The guy was obviously guessing about the capacity of the other aircraft because he didn't know which one it was.
He was even guessing about the capacity of his own aircraft, because the "289" number he uses, as others have pointed out here, isn't any configuration of seats that United flies in the 757-300. I bet the 289 number comes from the "757" Wikipedia article, which states, about the -300 variant:
"Eight standard cabin doors, plus a pair of over-the-wing emergency exits on each side, enable the 757-300 to have a maximum certified capacity of 289 passengers.

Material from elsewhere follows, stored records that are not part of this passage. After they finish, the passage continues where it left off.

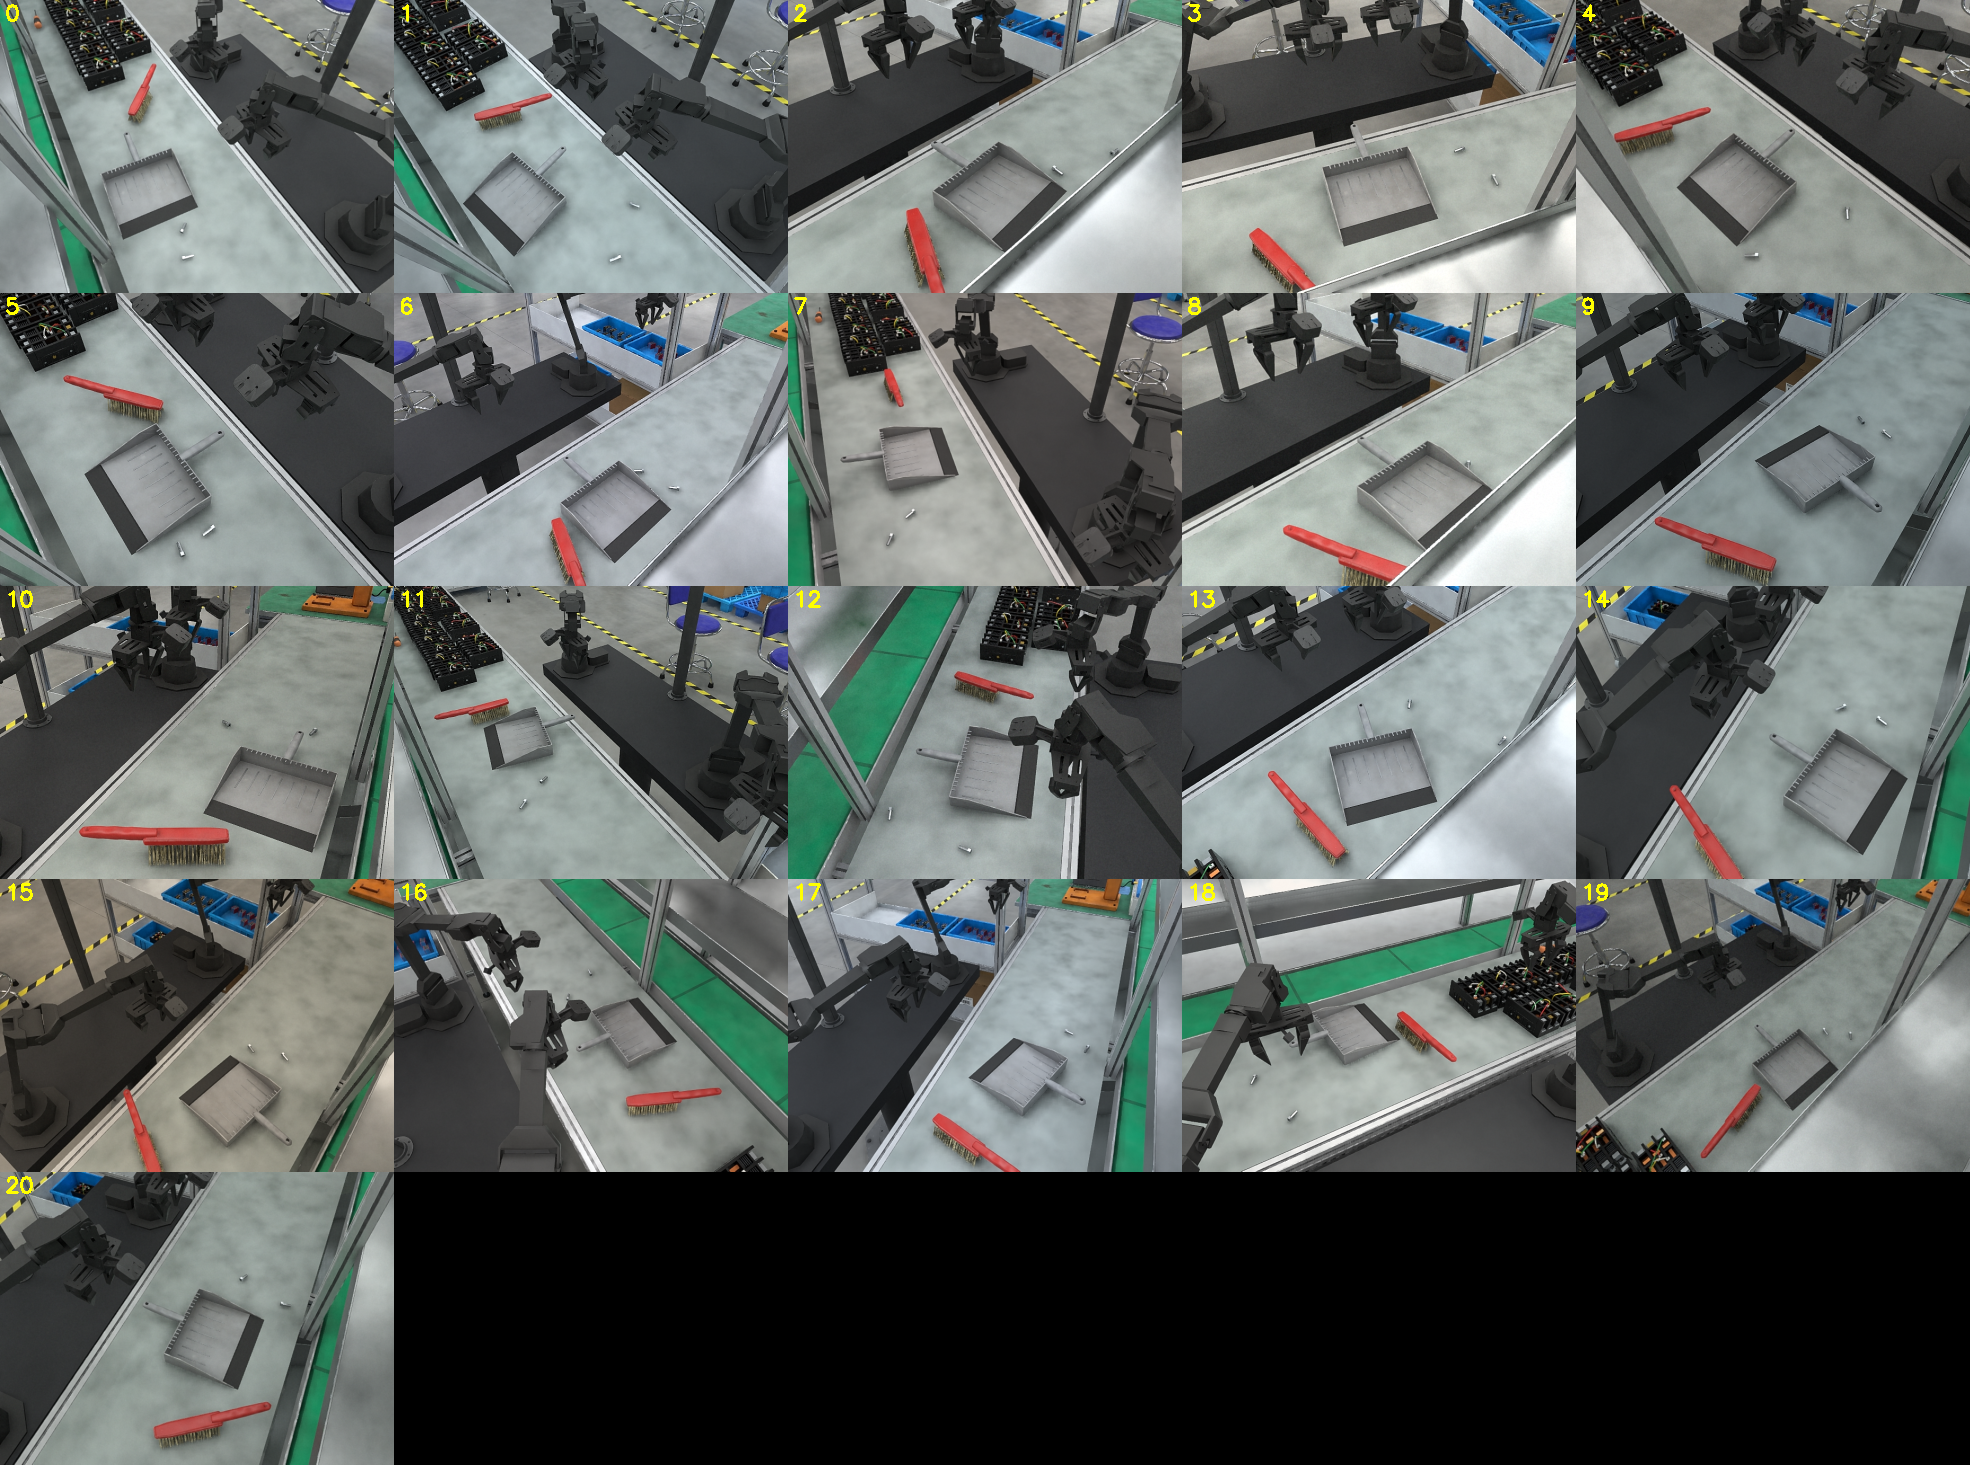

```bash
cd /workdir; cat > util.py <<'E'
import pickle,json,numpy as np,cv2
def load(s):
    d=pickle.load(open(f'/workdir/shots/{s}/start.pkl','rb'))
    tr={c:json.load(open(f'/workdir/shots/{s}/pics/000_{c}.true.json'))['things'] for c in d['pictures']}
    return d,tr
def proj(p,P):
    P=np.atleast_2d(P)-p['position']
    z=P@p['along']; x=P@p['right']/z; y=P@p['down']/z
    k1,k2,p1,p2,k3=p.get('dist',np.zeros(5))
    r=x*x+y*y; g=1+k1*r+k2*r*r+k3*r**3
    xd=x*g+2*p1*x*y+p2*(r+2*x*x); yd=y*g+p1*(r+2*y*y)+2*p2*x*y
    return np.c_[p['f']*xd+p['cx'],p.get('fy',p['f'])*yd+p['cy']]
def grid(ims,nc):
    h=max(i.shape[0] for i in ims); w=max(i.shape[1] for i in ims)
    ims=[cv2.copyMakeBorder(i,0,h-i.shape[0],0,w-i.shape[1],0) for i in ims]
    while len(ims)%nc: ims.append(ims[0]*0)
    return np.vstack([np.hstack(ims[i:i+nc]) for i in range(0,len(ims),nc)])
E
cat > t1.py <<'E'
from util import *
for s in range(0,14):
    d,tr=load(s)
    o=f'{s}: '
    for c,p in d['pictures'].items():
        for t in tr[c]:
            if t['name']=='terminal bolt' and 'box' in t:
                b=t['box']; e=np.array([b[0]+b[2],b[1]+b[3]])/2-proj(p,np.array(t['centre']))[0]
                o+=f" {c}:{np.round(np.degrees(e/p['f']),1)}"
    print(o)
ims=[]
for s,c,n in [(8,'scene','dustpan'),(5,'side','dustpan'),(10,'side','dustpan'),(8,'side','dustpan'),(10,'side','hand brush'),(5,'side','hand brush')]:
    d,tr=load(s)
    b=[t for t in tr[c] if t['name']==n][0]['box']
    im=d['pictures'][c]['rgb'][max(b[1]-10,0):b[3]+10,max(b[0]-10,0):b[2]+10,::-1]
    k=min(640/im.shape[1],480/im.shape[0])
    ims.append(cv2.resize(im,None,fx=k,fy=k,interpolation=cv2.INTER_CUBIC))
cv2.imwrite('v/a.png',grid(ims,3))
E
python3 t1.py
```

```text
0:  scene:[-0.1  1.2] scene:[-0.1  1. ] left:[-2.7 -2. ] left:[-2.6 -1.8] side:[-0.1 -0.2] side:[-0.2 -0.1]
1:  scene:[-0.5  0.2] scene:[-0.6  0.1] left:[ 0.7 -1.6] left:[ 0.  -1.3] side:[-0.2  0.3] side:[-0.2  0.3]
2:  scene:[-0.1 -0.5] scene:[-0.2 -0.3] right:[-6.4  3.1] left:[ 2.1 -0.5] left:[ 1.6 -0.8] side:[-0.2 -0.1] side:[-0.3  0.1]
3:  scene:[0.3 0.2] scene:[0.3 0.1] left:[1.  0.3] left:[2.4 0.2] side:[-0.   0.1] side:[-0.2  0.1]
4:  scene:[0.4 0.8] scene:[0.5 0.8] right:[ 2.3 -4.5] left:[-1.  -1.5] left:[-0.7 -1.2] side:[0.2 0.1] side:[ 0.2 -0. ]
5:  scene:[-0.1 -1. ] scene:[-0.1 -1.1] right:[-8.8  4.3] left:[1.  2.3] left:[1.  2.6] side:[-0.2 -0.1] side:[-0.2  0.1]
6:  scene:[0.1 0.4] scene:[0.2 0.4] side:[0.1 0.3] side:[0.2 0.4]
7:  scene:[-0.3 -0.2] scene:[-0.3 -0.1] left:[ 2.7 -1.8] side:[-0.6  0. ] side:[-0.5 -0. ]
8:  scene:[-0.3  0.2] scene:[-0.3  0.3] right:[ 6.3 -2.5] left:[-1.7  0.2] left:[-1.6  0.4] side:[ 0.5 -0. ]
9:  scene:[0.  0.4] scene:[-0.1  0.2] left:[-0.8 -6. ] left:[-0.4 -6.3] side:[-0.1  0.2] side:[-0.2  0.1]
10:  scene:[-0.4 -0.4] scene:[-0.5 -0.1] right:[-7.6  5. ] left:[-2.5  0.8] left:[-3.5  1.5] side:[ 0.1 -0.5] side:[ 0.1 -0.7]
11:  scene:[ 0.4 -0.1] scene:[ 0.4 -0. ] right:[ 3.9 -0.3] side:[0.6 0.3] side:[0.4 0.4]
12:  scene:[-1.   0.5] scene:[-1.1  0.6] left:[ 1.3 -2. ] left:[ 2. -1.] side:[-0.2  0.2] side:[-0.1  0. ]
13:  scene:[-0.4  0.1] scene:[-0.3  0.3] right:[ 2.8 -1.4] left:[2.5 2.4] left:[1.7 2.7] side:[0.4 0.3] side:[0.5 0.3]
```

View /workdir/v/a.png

It seems that's where the 289 number comes from. Yet he uses it, and then multiplies it by 2, and asserts on the basis of this total that this incident would have been
the biggest air disaster ever - by something like 8 or 10 souls over Tenerife. Without inflating both aircraft capacities to this unsupported high number, he wouldn't have been able to make that statement, which is the emotional lynchpin of his argument - indeed, the headline of his article (and therefore, I assume, his clickbait.) This was a misrepresentation, whether unintentional (and sloppy), or intentional (and therefore deceptive.)
As I commented down in that cbslocal.com article linked by RonR, this doesn't change the seriousness of a possible midair, no matter where it happens ("out over the ocean" just adds a scary emotional element.) But since the author's statements of opinion (like the system is "broken") are based upon his presentation and interpretation of apparently objective technical facts, it leaves me feeling like if he can't get his facts right, and possibly even inflates and distorts them to make his case, then it severely undermines his opinions, which I now assume are not anchored to reality.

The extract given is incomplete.